After reviewing them in detail she will determine that the swap acts as an unsecured loan,

generating more credit exposure than an equivalent “vanilla” structure; failure to understand

the workings of the swap could result in a misidentification of risk and lead to an erroneous

credit decision. Accordingly, a thorough understanding of a deal, process or reference must

precede any attempt at risk identification.



62



The Simple Rules of Risk



4.2 ALL DIMENSIONS OF RISK MUST BE IDENTIFIED; RISKS

THAT MIGHT BE LESS APPARENT AT THE TIME OF ANALYSIS

SHOULD NOT BE IGNORED, AS THEY CAN BECOME MORE

PROMINENT AS MARKET CONDITIONS CHANGE

Identifying risk can be very complex, particularly when it involves esoteric instruments, structures or business lines. These may carry less obvious, or “hidden,” exposures that can be

overlooked, and which may not become apparent until it is too late (i.e. after a loss has been

sustained). Therefore, care and diligence in the identification stage is an essential requirement.

In order to implement a robust identification process, qualified staff should be assigned the

task of understanding, reviewing and vetting products, deals and businesses in order to discern

the different types of risk that might be present — or that might arise in the future. In some

cases a product or business might be relatively easy to understand and analyze; this permits

risks to be identified with ease. For example, purchasing an equity option from a bank exposes

a firm to a basic credit risk (the risk that the bank must perform on its obligation if the option

is exercised with value) and basic market risks (the risk that changes in the underlying stock

price, volatility or risk-free rate will change the value of the option). While quantifying these

risks might be more challenging, the actual identification is straightforward. In other situations

the risks of a product or business might be very complex, making identification much more

difficult. When such complexity exists, it is advisable to consult with other experts, such as

quantitative research staff or product developers. For instance, a firm might wish to deal in an

exotic derivative with special payout features based on multiple asset classes. In this instance

the risk function may be able to identify the presence of credit risk with relative ease, but may

have more difficulty identifying all aspects of market risk; the product might be sensitive to

small or large moves in each of the underlying assets, the correlations between the assets, the

volatilities and cross-volatilities, and so on. Some risks might not even exist at the inception of

a transaction, but may appear once particular events come to pass; the process must therefore

take account of exposures that appear with the passage of time, movement of a market or triggering of some external event. For instance, if a firm purchases a knock-in option from another

counterparty that has value only once a barrier is breached it must recognize that, although no

risk exposure exists on trade date, exposure could arise in the future.

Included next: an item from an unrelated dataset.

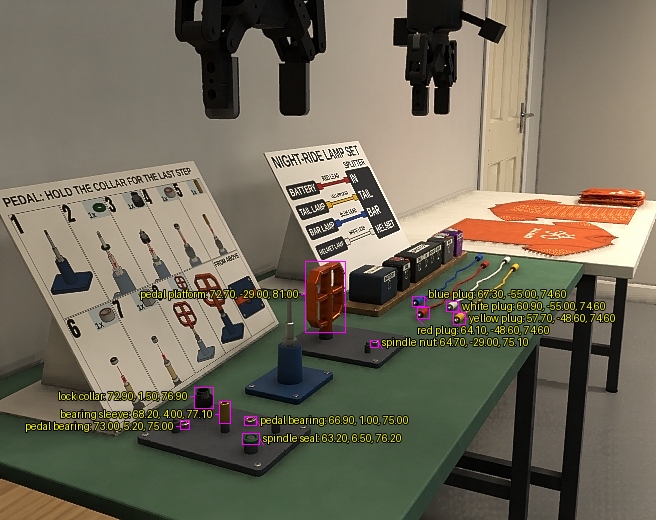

Properly identifying all dimensions of risk is so central to the initial stages of risk management that this concept becomes one of the “cardinal rules.”



4.3 THE IDENTIFICATION PROCESS SHOULD SERVE AS THE

BASE FOR THE QUANTIFICATION PROCESS; RISKS THAT ARE

IDENTIFIED SHOULD BE QUANTIFIED, AND ULTIMATELY

LIMITED, IN SOME MANNER

As we have noted, identification is a prerequisite for quantifying, monitoring and managing risk.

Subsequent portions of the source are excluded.